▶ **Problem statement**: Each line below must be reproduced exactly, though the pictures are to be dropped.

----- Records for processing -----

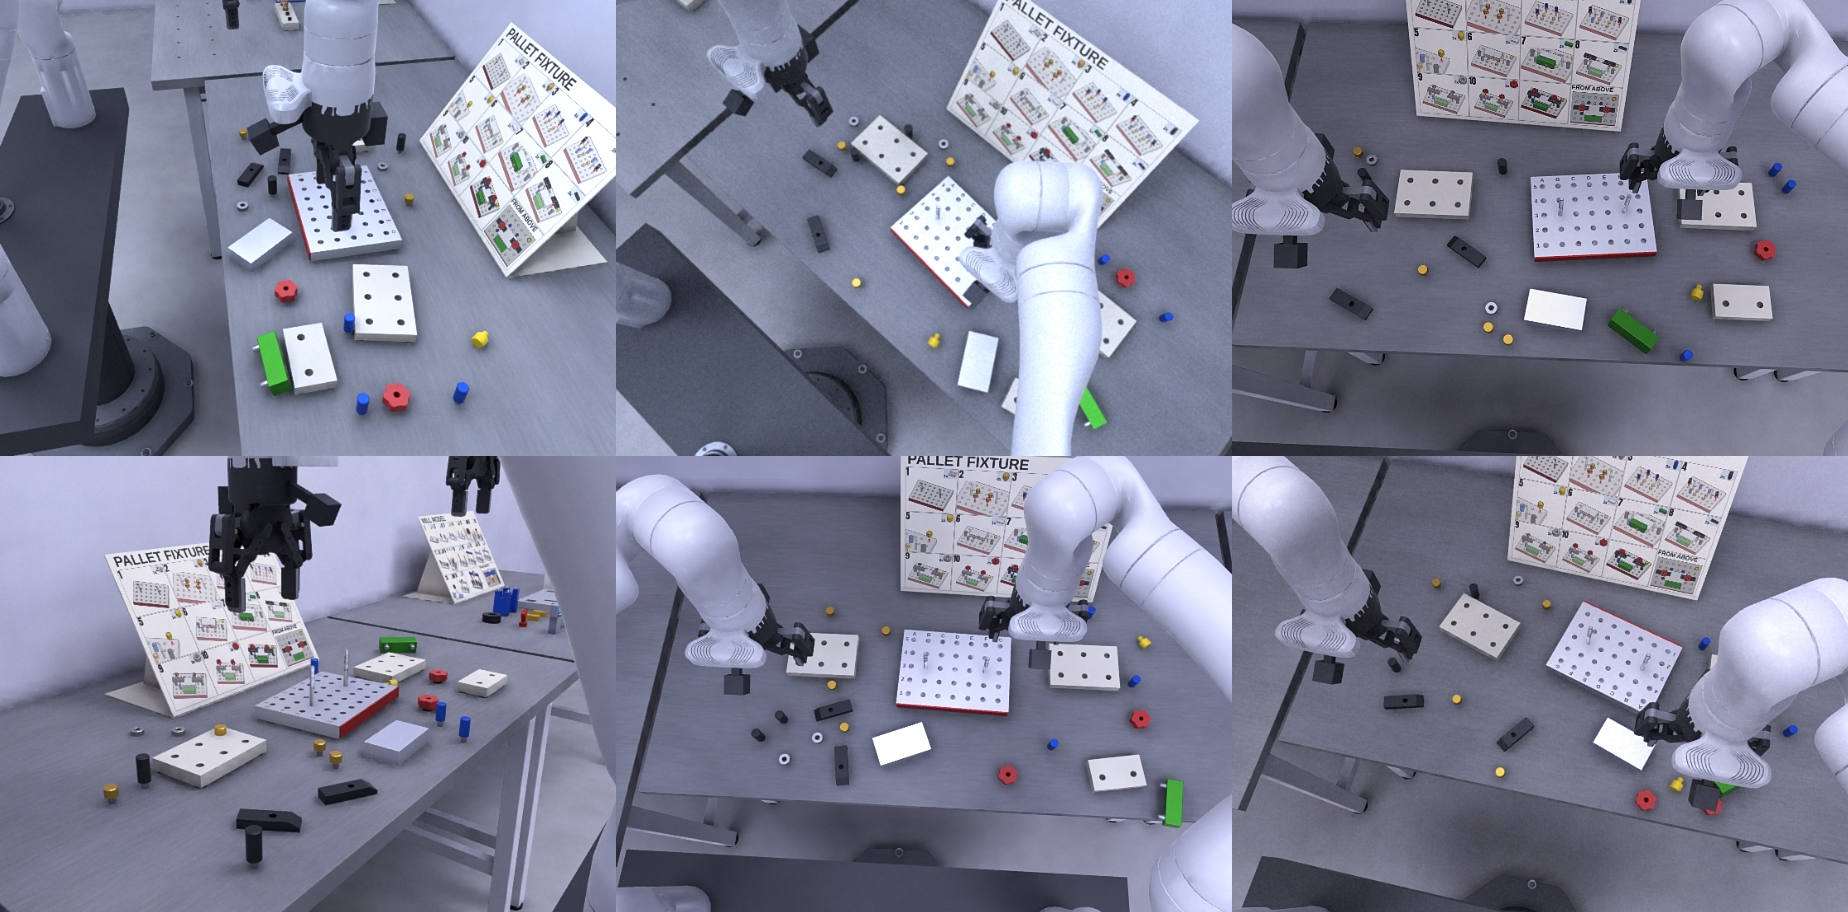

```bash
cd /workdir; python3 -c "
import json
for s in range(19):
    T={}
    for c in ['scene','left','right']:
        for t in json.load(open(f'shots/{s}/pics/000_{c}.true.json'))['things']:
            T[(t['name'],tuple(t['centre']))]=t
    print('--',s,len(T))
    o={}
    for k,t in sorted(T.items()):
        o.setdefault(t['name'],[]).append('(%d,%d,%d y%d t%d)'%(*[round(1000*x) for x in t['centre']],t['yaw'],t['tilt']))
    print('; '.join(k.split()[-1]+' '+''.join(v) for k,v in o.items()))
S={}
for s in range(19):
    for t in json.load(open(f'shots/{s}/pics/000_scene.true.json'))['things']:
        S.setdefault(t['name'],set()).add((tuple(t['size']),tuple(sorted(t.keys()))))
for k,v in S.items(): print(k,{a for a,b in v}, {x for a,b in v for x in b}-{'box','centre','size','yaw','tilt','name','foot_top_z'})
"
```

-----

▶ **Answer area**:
```bash
cd /workdir; python3 -c "
import json
for s in range(19):
    T={}
    for c in ['scene','left','right']:
        for t in json.load(open(f'shots/{s}/pics/000_{c}.true.json'))['things']:
            T[(t['name'],tuple(t['centre']))]=t
    print('--',s,len(T))
    o={}
    for k,t in sorted(T.items()):
        o.setdefault(t['name'],[]).append('(%d,%d,%d y%d t%d)'%(*[round(1000*x) for x in t['centre']],t['yaw'],t['tilt']))
    print('; '.join(k.split()[-1]+' '+''.join(v) for k,v in o.items()))
S={}
for s in range(19):
    for t in json.load(open(f'shots/{s}/pics/000_scene.true.json'))['things']:
        S.setdefault(t['name'],set()).add((tuple(t['size']),tuple(sorted(t.keys()))))
for k,v in S.items(): print(k,{a for a,b in v}, {x for a,b in v for x in b}-{'box','centre','size','yaw','tilt','name','foot_top_z'})
"
```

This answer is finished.